Katalanisch und Spanisch

04.02.2010 - Clementine Kügler - Übersetzerin 

Die Verschärfung des katalanischen Kinogesetzes verlangt, dass die Hälfte aller Kopien, die in die Kinos kommen, Katalanisch synchronisiert wird (die andere Hälfte auf Spanisch), wo man doch eigentlich dafür plädiert, dass die Filme in Originalversion das Fremd-Sprachenverständnis erheblich verbessern würden. Das neue Gesetz für den Handel, sieht Strafen von bis zu 100 000 Euro oder sogar die vorübergehende Schließung des Geschäfts vor, wenn nicht katalanisch ausgeschildert wird oder der Kassenbon auf Katalanisch ist. Die beiden linguistischen Verschärfungen liegen dem Parlament zur Verabschiedung vor.

Der spanische Ärztemangel kann zu ernsten Problemen führen. Die Zahl der in Frage kommenden Mediziner noch dadurch einzuschränken, weil bestimmte Regionen die Regionalsprache zur Bedingung machen, hilft nicht, das Problem zu lindern. Die Zulassung zum Studium von Katalanisch-Sprachtests an den katalanischen Universitäten abhängig zu machen, an denen über 70 Prozent der Medizin-Studenten nicht aus Katalonien kommen, wird von der Partei ERC gefordert.

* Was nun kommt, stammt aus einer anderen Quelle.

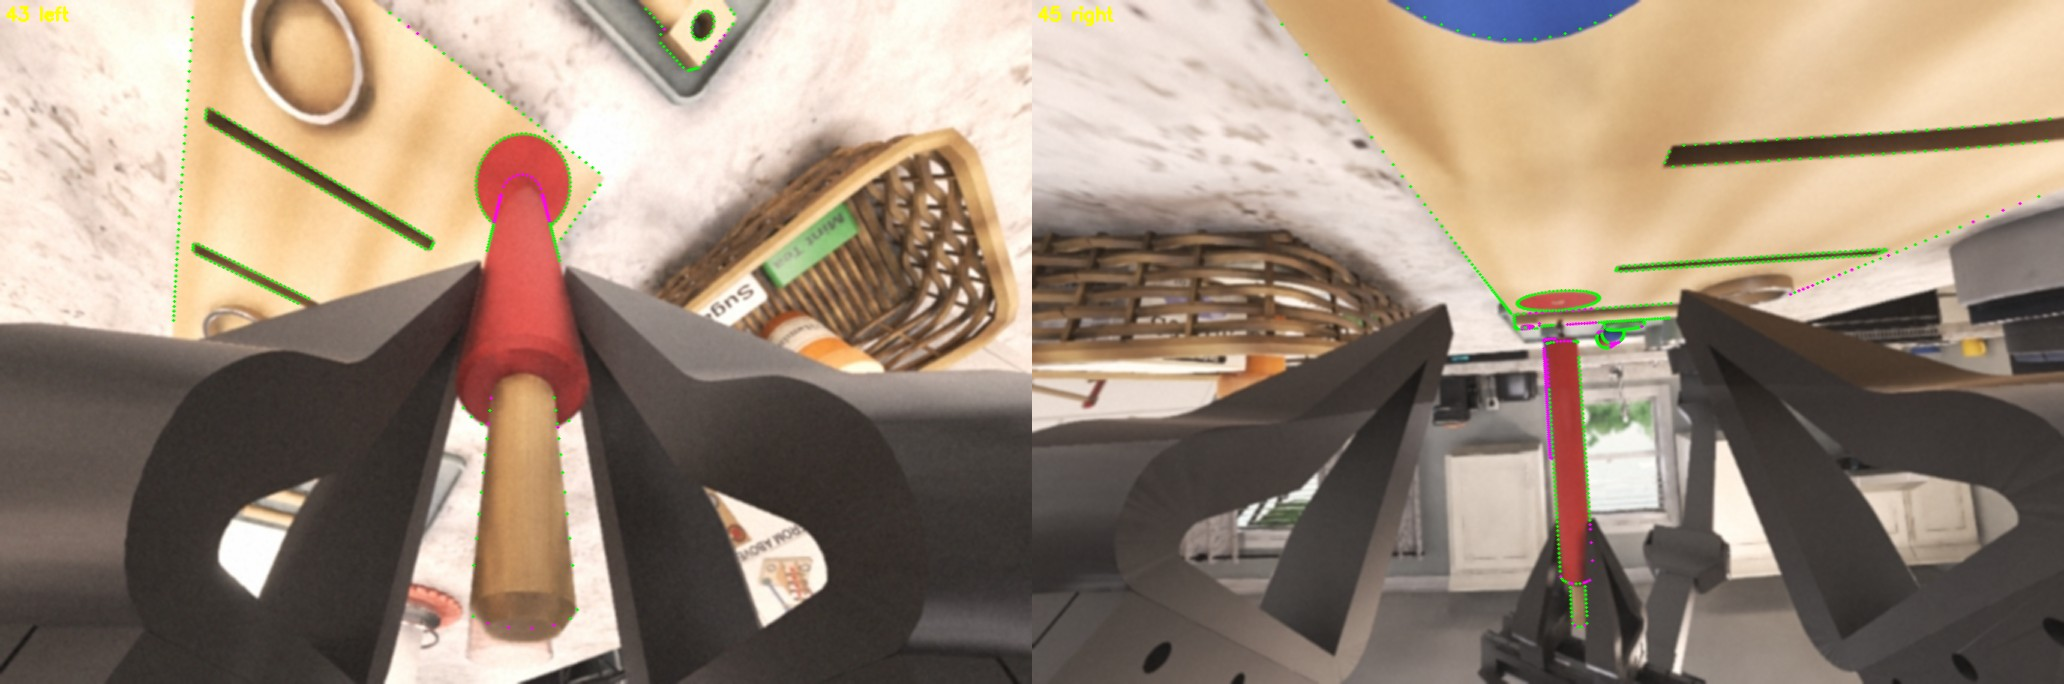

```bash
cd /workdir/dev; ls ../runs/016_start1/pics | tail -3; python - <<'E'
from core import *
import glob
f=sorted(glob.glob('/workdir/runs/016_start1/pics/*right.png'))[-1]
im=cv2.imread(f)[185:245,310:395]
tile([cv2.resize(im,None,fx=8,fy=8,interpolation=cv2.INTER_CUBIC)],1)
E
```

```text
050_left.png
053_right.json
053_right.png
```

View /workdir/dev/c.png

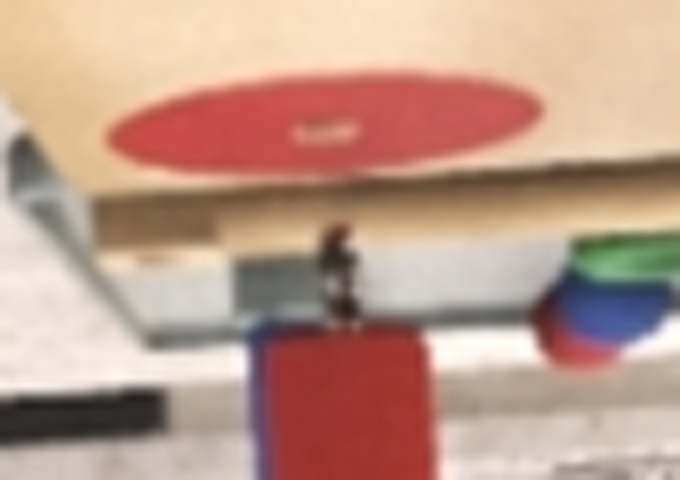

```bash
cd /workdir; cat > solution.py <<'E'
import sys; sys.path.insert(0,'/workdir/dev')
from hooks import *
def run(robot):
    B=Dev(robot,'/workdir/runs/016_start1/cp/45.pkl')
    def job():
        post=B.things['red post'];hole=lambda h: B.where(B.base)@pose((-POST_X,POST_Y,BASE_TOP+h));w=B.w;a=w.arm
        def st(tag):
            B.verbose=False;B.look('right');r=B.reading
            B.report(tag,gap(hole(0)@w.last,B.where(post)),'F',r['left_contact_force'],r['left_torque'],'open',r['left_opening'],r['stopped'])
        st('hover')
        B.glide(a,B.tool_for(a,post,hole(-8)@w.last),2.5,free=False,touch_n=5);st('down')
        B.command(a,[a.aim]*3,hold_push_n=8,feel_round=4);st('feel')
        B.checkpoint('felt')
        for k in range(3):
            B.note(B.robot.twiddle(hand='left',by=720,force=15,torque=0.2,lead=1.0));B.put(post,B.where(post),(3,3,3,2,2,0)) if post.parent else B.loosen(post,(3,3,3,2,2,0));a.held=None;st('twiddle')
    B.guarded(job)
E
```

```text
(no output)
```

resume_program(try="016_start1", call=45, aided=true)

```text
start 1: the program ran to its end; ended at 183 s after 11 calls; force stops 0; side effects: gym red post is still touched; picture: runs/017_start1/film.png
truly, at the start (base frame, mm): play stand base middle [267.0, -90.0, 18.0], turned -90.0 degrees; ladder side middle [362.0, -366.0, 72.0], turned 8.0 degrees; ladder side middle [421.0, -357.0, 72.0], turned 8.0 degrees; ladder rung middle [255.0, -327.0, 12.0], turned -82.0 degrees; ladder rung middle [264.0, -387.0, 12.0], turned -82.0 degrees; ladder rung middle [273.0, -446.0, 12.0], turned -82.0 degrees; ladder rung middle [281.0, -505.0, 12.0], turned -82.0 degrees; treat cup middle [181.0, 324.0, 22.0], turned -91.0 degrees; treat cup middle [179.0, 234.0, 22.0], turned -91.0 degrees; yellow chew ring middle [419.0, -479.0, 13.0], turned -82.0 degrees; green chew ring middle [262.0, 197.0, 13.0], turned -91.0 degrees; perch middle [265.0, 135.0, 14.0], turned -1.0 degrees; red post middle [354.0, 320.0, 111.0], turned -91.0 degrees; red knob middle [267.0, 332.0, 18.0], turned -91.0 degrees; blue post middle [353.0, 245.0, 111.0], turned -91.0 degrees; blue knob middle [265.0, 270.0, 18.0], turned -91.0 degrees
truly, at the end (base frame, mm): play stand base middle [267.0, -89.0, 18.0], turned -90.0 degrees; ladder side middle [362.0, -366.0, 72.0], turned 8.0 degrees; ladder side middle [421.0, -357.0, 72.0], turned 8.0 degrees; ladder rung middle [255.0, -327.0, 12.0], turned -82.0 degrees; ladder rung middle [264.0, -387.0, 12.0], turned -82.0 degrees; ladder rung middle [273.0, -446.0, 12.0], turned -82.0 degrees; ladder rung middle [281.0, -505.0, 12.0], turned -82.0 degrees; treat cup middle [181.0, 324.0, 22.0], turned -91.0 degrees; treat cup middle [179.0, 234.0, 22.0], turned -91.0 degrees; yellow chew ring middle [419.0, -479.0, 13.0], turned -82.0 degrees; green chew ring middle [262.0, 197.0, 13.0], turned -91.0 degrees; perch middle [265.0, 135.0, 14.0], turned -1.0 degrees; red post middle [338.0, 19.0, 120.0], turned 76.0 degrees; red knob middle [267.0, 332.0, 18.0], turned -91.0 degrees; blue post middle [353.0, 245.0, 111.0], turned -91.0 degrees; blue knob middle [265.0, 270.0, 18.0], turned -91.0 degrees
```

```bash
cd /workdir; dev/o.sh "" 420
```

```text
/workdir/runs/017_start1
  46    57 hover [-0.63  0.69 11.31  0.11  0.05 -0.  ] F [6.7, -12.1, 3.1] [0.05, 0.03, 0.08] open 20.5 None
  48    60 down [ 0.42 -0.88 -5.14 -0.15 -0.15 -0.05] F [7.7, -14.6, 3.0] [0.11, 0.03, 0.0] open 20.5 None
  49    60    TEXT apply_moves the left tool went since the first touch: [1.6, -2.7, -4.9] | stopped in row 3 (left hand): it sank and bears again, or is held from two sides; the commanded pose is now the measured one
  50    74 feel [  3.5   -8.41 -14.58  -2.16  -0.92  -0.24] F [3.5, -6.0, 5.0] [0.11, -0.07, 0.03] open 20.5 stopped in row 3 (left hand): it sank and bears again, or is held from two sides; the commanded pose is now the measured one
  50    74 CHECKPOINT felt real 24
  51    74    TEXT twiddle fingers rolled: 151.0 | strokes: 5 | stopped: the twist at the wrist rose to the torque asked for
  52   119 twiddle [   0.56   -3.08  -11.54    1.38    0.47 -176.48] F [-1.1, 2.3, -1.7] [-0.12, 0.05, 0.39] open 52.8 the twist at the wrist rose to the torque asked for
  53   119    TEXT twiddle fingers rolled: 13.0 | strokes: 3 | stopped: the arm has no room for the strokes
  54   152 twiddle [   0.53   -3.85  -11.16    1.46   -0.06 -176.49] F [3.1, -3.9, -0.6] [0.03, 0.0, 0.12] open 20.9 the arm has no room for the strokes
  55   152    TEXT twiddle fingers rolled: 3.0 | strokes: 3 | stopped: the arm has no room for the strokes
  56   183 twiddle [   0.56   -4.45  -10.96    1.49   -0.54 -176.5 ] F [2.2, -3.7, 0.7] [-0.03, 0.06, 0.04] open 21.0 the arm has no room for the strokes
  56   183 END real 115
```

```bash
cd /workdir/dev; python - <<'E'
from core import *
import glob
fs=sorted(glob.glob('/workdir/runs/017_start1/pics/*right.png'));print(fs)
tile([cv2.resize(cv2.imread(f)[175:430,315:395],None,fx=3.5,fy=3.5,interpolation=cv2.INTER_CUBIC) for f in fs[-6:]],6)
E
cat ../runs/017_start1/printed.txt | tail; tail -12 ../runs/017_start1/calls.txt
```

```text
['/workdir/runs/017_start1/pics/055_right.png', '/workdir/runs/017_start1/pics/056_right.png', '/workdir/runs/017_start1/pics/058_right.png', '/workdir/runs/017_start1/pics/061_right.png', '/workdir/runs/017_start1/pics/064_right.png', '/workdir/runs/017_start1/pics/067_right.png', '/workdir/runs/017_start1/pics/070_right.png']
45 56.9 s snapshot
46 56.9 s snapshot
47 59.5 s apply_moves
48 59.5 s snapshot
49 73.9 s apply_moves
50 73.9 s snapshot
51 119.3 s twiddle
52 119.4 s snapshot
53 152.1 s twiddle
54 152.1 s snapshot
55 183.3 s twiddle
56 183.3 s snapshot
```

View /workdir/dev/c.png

Die öffentlichen Schulen bieten nur auf persönliche Bitte der Eltern die Möglichkeit, dass ihre Kinder das erste Schuljahr auf Spanisch unterrichtet werden (atención individualizada). Die Sprach- und Kulturpolitik der katalanischen Regionalregierung geht immer mehr in die Richtung nur Katalanisch und nicht Spanisch, statt Katalanisch und Spanisch, obwohl die Zweisprachigkeit in der Verfassung verankert ist. Und gerade Barcelona ist doch eine kosmopolitische Stadt, die wegen ihrer Offenheit und ihres internationalen Flairs beliebt ist. 300 000 Ausländer leben in der katalanischen Hauptstadt, seit der Olympiade 1992 hat sich die Zahl der in Barcelona lebenden Ausländer verzwölffacht. Hinzu kommen die vielen spanischen Zuwanderer, die nicht in Katalonien geboren wurden, aber hier seit Jahrzehnten leben. Und auf dem Land und an der Küste…

Und wenn man ohne Katalanischkenntnisse die Stadt besucht, gibt es überhaupt keine Probleme. Wenn man einen Laden, ein Amt oder eine Arztpraxis betritt und katalanisch oder spanisch grüßt, dann wird einem in den allermeisten Fällen auch in der Sprache geantwortet. Das gebiete die Höflichkeit, sagte mir eine Angestellte, als ich sie fragte, wie sie das denn handhaben, noch dazu mit so viel Ausländern, die sich oft bemüht haben, die Sprache ihres Gastlandes zu erlernen und da meinten, mit Spanisch können sie ja nicht falsch liegen.

So ist das: die Höflichkeit, der Umgang gebietet, aber doch kein Gesetz, kein Zwang, bitte. Es kann keinen Sinn machen, eine Minderheitssprache künstlich und gesetzlich aufzubauschen. Jeder, der über familiäre oder kulturelle Wurzeln Interesse hat, Katalanisch zu sprechen, zu lernen, zu leben, der soll das tun können, aber doch nicht, indem man eine Sprache, die 400 Millionen Menschen sprechen, offiziell versucht, in den Hintergrund zu schieben.

Die Sprache lebt doch, wird gesprochen, wird von vielen Zuwanderern erlernt, weil das die Integration so mit sich bringt, die auf Katalanisch geschriebene Literatur boomt, wo ist denn das Problem? Eine Sprache per Zwang durchzusetzen, empfinden manche Leserbriefschreiber als umgekehrte Politik der Franco-Zeit: damals sollte nur Spanisch gesprochen werden, jetzt nur Katalanisch. Und ausgerechnet die Institution zur Verteidigung der katalanischen Sprache, das Observatori de la Llengua Catalana (OLC), schickt alle Informationen und Pressemitteilungen auf Englisch. Warum wohl?